Viewing 12 replies - 76 through 87 (of 87 total)

  • kevinjohngallagher
    Member

    @kevinjohngallagher

    Yutt,

    Like everyone else, you’re entitled to your opinion; and i am truly sorry if i’ve left you with an overly negative one – though I apprecaite I am a tad less forgiving of people who can’t even get my name right ;-)

    I completely support Automattic’s investment in a new WordPress forum plugin!

    That said, I think it would avoid a lot of confusion if it were named something else besides “bbPress”.

    My two cents (if it’s worth anything): Keep bbPress 1.1 and continue to maintain it. However, get a new dedicated group of developers to actively code and maintain a wordpress forum plugin (named differently like talkpress for example). And on both website’s front pages, specifically list the differences between bbPress and “talkPress” so people won’t get confused.


    John James Jacoby
    Keymaster

    @johnjamesjacoby

    Again, just too many of the same points to repeat myself, but bbPress standalone isn’t going to be “unsupported”, it just isn’t going to see any additional features, which is exactly what I think most of you want. Correct me if I’m wrong here?

    If I wasn’t on my iPad I’d quote myself volunteering personally to commit any bug fixes to the 1.1x branch of code if anything comes up, but again, that went totally unresponded to.

    All of the things I’ve offered to do, to help continue the 1.1x branch of standalone code in addition to creating the 1.2 plugin, have gone totally unacknowledged. If you want to be able to do it yourself, you’ll need to have the experience to understand that the code you write is responsible for powering millions of sites around the world, and that you can easily create global chaos with one click of a button. Call me melodramatic, but in environments like WordPress.com, it’s very true. My experience over the past year has had me much more close to that kind of environment, particulalrly with BuddyPress.

    A year ago I felt keeping bbPress as a standalone made sense because a year ago I didn’t comprehend what was coming in WordPress, particularly 3.0 where custom post types have made much more possible.

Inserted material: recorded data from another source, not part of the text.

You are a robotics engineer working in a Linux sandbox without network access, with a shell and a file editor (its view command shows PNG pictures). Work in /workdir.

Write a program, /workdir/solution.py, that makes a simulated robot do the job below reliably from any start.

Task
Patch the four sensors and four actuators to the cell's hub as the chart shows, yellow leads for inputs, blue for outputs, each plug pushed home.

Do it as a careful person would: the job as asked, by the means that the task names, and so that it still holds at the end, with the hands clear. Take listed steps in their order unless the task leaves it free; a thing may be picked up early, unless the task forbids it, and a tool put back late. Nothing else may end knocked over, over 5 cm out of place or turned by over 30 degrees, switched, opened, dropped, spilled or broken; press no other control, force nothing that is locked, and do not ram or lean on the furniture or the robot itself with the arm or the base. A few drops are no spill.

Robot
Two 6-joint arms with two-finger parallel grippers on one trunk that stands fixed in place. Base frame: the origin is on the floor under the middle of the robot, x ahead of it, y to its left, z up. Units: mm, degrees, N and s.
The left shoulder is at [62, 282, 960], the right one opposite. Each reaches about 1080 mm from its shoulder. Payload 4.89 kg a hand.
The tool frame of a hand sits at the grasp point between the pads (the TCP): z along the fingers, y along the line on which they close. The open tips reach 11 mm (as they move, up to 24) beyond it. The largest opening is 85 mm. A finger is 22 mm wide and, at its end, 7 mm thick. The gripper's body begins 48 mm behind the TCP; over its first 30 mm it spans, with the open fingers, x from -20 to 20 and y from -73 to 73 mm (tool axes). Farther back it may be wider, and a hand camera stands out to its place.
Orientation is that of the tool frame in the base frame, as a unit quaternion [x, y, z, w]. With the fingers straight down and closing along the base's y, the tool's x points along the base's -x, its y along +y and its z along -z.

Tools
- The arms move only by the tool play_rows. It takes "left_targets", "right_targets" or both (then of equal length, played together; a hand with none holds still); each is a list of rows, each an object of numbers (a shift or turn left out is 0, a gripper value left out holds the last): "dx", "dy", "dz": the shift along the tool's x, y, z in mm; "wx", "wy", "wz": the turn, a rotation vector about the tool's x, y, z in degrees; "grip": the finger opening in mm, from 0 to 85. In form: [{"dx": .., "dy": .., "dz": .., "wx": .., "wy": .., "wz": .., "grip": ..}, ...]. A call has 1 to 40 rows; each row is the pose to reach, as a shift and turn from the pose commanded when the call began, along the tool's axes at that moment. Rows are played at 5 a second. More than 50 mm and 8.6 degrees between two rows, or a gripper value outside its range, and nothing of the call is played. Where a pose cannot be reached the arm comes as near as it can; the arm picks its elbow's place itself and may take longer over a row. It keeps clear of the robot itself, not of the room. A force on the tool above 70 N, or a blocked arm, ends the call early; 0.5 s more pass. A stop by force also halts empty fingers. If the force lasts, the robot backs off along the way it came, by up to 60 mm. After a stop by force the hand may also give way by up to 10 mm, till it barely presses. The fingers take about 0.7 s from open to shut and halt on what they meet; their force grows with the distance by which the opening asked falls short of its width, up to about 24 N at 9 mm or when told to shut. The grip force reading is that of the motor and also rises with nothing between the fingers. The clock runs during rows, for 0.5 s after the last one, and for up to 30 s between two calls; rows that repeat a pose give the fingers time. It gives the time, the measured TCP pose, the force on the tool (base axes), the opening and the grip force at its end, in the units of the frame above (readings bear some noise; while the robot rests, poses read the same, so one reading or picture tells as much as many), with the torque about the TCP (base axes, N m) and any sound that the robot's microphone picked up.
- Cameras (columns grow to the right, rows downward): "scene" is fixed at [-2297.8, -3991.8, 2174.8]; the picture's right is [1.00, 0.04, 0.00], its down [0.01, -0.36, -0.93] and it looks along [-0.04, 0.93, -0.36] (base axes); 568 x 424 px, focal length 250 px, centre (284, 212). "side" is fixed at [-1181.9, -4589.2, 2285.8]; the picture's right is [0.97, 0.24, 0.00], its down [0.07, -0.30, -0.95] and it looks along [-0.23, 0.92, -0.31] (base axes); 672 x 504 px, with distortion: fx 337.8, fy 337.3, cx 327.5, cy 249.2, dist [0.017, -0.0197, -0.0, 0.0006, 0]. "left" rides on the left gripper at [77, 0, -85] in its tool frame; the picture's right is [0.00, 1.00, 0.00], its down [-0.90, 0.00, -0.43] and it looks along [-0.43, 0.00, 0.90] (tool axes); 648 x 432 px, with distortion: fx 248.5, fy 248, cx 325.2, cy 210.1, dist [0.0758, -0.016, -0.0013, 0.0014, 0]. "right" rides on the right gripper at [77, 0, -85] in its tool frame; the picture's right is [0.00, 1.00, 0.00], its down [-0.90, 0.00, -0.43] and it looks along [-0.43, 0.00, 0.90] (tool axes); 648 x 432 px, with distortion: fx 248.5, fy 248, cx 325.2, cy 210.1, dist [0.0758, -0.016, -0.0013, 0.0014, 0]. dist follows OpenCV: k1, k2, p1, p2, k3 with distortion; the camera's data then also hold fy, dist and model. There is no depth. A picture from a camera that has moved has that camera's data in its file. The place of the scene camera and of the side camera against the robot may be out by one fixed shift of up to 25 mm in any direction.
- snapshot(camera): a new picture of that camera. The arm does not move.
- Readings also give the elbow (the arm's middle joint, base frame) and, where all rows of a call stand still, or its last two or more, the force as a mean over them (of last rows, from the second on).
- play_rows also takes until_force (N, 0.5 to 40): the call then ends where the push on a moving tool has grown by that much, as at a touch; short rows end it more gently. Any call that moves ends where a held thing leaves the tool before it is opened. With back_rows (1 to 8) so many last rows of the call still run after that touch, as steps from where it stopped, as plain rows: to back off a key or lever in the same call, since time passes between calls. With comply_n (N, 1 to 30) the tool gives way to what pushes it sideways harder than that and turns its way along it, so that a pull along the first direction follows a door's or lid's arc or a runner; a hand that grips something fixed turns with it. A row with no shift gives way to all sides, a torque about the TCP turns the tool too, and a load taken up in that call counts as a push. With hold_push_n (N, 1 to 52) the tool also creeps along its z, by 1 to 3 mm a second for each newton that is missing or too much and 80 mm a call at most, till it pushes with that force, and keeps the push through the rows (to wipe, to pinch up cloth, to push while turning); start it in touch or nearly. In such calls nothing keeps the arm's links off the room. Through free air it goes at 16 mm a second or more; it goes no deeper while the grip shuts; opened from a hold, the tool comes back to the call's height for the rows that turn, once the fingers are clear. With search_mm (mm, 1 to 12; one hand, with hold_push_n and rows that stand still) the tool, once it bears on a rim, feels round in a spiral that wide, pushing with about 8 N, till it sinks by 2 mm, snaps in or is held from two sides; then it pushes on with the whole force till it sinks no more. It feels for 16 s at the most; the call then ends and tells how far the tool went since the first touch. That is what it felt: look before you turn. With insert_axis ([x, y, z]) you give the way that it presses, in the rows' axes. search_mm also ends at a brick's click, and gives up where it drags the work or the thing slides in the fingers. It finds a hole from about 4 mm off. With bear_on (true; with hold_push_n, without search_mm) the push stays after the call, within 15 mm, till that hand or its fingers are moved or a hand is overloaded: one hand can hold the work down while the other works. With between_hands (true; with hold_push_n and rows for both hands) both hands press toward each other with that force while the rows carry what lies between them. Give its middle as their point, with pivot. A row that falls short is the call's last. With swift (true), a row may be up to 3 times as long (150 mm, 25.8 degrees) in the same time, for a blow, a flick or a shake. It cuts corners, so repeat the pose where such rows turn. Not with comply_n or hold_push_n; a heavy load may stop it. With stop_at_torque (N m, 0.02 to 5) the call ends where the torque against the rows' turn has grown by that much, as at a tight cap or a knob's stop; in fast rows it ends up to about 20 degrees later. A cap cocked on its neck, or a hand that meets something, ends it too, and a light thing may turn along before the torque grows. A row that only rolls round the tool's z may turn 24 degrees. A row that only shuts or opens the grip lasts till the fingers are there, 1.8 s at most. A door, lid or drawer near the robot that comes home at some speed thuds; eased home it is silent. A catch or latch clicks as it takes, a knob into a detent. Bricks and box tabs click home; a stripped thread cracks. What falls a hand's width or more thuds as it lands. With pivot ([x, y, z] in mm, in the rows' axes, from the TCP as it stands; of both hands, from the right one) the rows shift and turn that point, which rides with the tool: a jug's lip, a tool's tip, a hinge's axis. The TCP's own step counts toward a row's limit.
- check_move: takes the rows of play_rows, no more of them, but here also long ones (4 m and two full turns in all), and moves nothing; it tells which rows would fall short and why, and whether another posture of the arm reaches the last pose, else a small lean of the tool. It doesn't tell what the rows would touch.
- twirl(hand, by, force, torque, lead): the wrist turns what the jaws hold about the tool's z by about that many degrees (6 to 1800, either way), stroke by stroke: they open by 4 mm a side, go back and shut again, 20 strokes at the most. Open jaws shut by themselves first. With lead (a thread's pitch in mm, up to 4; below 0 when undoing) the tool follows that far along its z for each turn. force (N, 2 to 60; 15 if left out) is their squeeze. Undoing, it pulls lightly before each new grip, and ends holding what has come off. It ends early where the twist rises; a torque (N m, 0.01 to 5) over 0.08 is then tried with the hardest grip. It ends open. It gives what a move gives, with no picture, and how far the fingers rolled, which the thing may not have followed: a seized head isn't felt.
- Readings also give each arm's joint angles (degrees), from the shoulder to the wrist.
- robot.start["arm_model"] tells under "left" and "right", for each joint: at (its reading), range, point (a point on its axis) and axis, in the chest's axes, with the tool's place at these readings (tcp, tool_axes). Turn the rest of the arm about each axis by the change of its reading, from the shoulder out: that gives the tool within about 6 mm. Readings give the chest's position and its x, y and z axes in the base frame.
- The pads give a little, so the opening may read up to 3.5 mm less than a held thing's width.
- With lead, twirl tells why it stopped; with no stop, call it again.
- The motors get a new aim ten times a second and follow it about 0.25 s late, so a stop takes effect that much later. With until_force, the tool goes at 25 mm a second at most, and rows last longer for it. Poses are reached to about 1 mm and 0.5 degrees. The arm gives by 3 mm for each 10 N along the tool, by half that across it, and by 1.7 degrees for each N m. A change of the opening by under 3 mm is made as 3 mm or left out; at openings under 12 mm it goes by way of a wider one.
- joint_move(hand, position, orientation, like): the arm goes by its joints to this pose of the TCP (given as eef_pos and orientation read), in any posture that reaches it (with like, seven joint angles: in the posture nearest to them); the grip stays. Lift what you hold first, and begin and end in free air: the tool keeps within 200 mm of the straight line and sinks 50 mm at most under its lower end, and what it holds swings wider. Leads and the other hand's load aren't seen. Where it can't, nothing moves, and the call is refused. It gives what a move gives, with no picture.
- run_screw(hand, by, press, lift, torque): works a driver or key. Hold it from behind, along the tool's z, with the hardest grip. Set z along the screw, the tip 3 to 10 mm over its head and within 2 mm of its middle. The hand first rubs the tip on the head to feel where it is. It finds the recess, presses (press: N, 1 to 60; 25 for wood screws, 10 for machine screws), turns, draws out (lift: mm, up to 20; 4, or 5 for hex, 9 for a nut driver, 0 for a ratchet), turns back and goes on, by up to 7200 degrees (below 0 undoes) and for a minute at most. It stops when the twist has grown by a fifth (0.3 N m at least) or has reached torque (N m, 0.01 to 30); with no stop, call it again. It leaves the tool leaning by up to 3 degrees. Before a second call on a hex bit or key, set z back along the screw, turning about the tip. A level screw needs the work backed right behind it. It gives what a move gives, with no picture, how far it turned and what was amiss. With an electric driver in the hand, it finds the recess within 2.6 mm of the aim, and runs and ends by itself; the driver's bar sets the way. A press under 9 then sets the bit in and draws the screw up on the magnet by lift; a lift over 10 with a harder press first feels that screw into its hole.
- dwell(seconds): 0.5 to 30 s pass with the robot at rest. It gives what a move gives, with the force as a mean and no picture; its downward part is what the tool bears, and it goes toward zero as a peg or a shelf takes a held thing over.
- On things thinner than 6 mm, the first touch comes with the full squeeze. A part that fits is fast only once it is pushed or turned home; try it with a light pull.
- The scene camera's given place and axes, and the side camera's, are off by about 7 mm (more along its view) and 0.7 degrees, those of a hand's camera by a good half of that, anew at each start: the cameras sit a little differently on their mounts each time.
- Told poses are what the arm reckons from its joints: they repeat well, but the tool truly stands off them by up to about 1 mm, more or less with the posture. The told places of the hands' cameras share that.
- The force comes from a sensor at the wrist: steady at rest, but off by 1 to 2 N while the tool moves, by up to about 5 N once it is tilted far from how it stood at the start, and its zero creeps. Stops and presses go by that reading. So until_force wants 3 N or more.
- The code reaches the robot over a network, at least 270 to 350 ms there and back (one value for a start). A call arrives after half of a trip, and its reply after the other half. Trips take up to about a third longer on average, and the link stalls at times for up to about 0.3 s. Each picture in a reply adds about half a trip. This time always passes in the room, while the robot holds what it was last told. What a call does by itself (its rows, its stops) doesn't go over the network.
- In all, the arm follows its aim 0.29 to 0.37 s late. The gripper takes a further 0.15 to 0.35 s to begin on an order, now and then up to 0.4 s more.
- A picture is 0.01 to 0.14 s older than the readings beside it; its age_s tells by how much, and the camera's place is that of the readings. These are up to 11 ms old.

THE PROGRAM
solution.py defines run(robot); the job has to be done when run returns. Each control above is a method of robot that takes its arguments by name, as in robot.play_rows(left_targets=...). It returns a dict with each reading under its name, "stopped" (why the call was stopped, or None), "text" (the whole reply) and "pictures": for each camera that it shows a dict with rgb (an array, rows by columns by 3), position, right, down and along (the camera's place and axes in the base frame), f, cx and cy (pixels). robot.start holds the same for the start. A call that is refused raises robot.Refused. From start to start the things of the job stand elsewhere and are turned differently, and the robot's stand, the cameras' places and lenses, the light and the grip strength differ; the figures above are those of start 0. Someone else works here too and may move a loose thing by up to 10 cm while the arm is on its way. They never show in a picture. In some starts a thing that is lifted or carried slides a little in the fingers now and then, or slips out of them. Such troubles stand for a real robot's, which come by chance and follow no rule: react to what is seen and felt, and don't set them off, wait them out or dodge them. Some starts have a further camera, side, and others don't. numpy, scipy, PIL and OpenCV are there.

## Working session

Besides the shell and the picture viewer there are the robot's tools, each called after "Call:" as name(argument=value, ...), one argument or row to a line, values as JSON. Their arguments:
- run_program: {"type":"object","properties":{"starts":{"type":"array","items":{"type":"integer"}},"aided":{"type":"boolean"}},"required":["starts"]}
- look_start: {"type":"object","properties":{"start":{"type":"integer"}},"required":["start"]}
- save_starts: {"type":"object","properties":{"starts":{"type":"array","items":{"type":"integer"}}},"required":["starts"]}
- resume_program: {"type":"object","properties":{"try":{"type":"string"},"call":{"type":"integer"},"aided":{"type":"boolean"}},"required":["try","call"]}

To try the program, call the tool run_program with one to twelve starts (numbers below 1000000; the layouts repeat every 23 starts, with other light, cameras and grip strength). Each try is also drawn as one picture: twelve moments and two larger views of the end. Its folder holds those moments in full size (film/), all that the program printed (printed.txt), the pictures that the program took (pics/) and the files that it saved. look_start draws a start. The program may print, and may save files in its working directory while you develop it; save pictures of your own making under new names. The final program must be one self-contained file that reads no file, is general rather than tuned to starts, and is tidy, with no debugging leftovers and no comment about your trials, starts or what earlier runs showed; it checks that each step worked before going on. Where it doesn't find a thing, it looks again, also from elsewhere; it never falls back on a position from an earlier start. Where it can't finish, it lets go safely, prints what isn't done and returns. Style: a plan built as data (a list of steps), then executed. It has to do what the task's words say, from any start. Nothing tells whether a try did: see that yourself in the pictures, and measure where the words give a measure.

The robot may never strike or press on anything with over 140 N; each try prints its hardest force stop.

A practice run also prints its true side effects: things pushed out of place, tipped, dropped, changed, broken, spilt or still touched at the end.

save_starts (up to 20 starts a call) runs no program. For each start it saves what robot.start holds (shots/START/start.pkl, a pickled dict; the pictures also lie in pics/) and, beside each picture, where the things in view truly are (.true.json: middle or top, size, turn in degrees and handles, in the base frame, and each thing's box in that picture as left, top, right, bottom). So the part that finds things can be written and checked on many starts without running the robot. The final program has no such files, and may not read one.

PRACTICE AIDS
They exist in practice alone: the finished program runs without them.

I also had less experience with BackPress, and don’t get me wrong; BackPress is awesome, but bbPress won’t reach its full potential until it’s a plugin for 25 million other websites.

    Kevinjohn, I’m sorry but you’ve got a knack for twisting words around and quoting things totally out of context. That’s not really fair, and I wouldn’t do it to you or anyone else so I’d appreciate the same.

    I don’t get what you all want bbPress to do differently that would even require a new standalone version. I’ve asked that before, and there’s no answer; just frustration.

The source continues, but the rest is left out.